Yaz aylarında dik gelen güneş ışınlarından kaçınmak önemli bir konudur. Şeker hastalığına bağlı olarak duyu kusuru oluşmuş hastalarda, güneşlenirken ya da çalışırken uzun süre güneş ışınlarına maruz kalmaya bağlı olarak yanıklar oluşabilir ve bu yanıkların tedavisi büyük güçlükler doğurabilir. Hastalarımız sabah erken saatlerde ya da akşamüstü güneş ışınlarının eğik geldiği zamanlarda güneşlenmeli ve güneşte 20-30 dakika gibi kısa süre durulmalıdır. Şapka ile başlarını korumalı ve tercihen güneşlenirken bile ince bir giysi giymelidirler.
Şeker hastaları yaylada tatil yapmalı
Diyabetik hastalar, tatilleri için çok fazla sıcak ve nemli kıyılar yerine, daha az nem ve daha bol oksijen bulunan yayla turizmini ve kültür turizmini tercih etmelidirler. Ayrıca 24 saat yiyecek servisi olan açık büfe kahvaltı ve yemek veren tatil tesislerinde çok dikkat edip gerekirse durumlarına uygun menü hazırlanmasını sağlamalıdırlar.
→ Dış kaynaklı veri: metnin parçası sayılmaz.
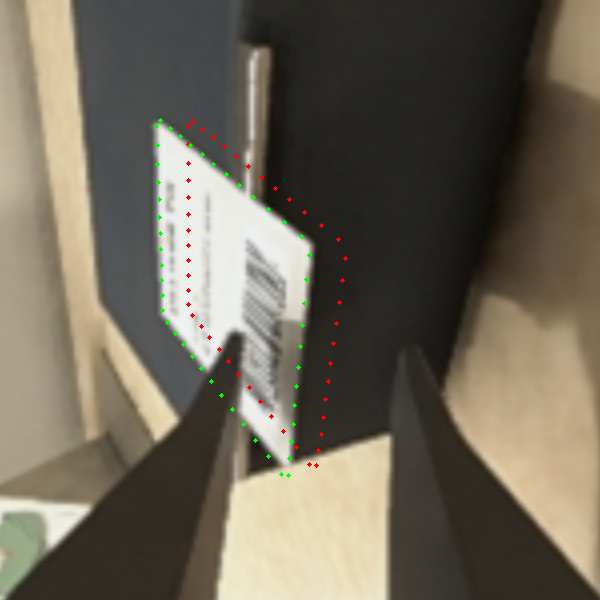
Artmış aktivite ve öğün saatlerinin aksatılması, hastalarda hipoglisemi denilen şeker düşüklüğüne neden olabilir. Bu durum hastalarımız için çok tehlikeli durumlar oluşturabilir. Bu yüzden uzun yürüyüş, yolculuk gibi durumlarda ara öğünlerini aksatmamak için yiyecek taşımak, uyku saatine ve süresine dikkat etmek gerekiyor. Alkol almak da kan şekeri ayarını bozacağından alkolsüz ve şekersiz sıvı gıdaların tüketimine önem vermek hastalar için önemli.